Shoulder mechanism weighs ~15#, & the only central osseous attachment of this marvelous bio-mechanical structure is at the sterno-claviclar joint. Muscles, tendons, & ligaments hold everything upright.
Another clue to shoulder girdles potentiated for TOS is ancestory. Persons of Viking-Irish heritage oft have sloped shoulder morphology that portends a tighter Thoracic Outlet.
Another clue: awareness that a major aircraft builder is proximate a clinic that specializes in TOS; epidemic amongst electricians who work daily with arms overhead installing wires in airplanes.
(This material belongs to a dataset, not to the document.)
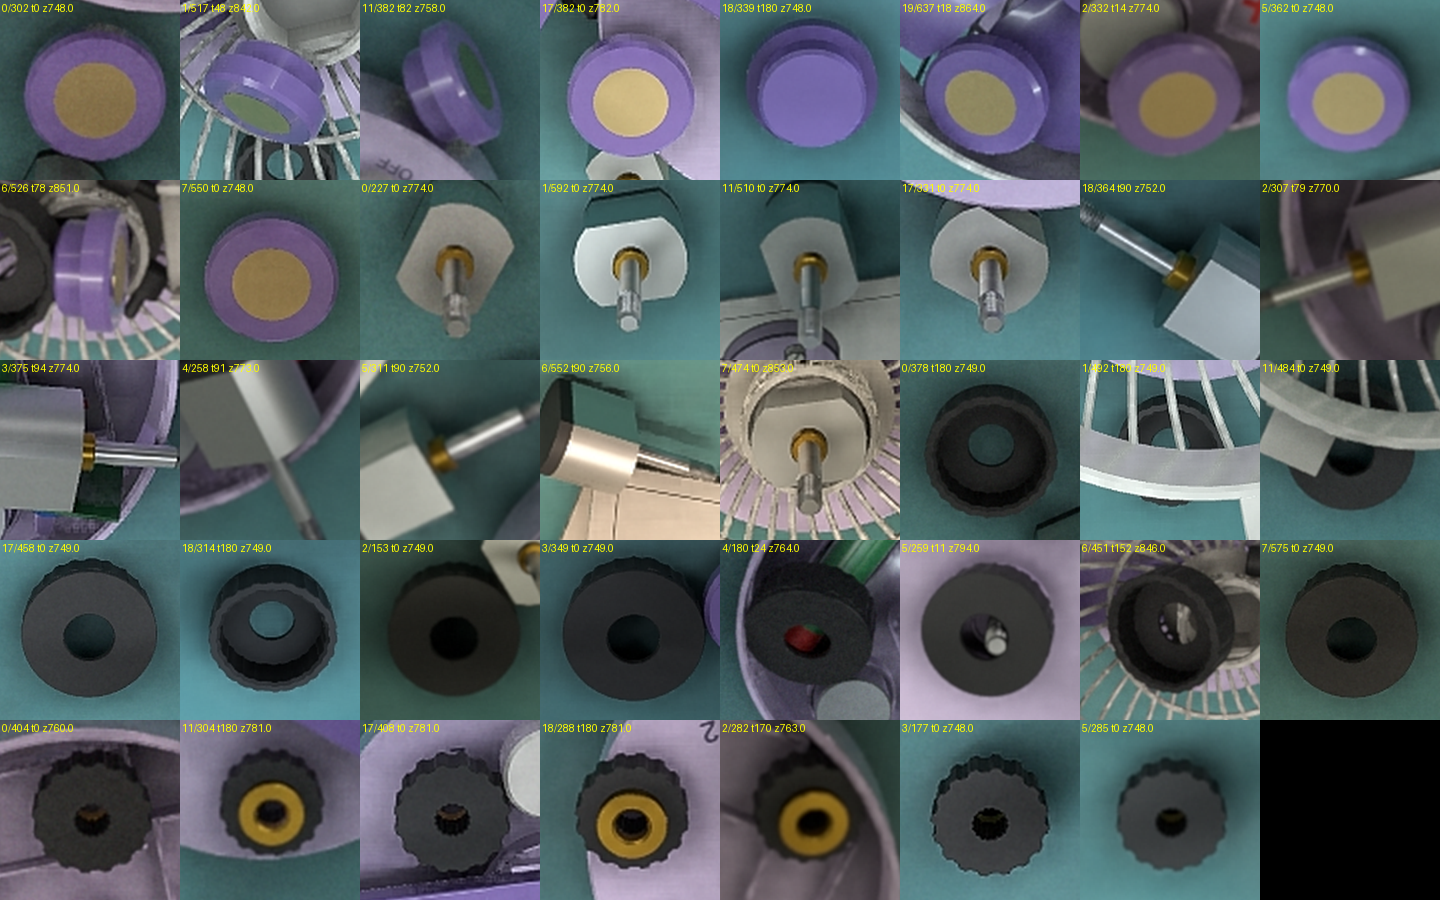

Overhead work requires that shoulder girdles be stabilized via S. trapezium chronic contraction, which leads to spasm & correlate hyperdynamic development of opposing P. Minor muscles.
Once again, hyperdynamic function of downward draw of distal clavicle as imposed by an hyperdynamic P. minor muscle is a dominant theme in evolution of TOS.
Within these tweets, I have discussed the cure for TOS. Cures follow rationally upon knowledge of true causes.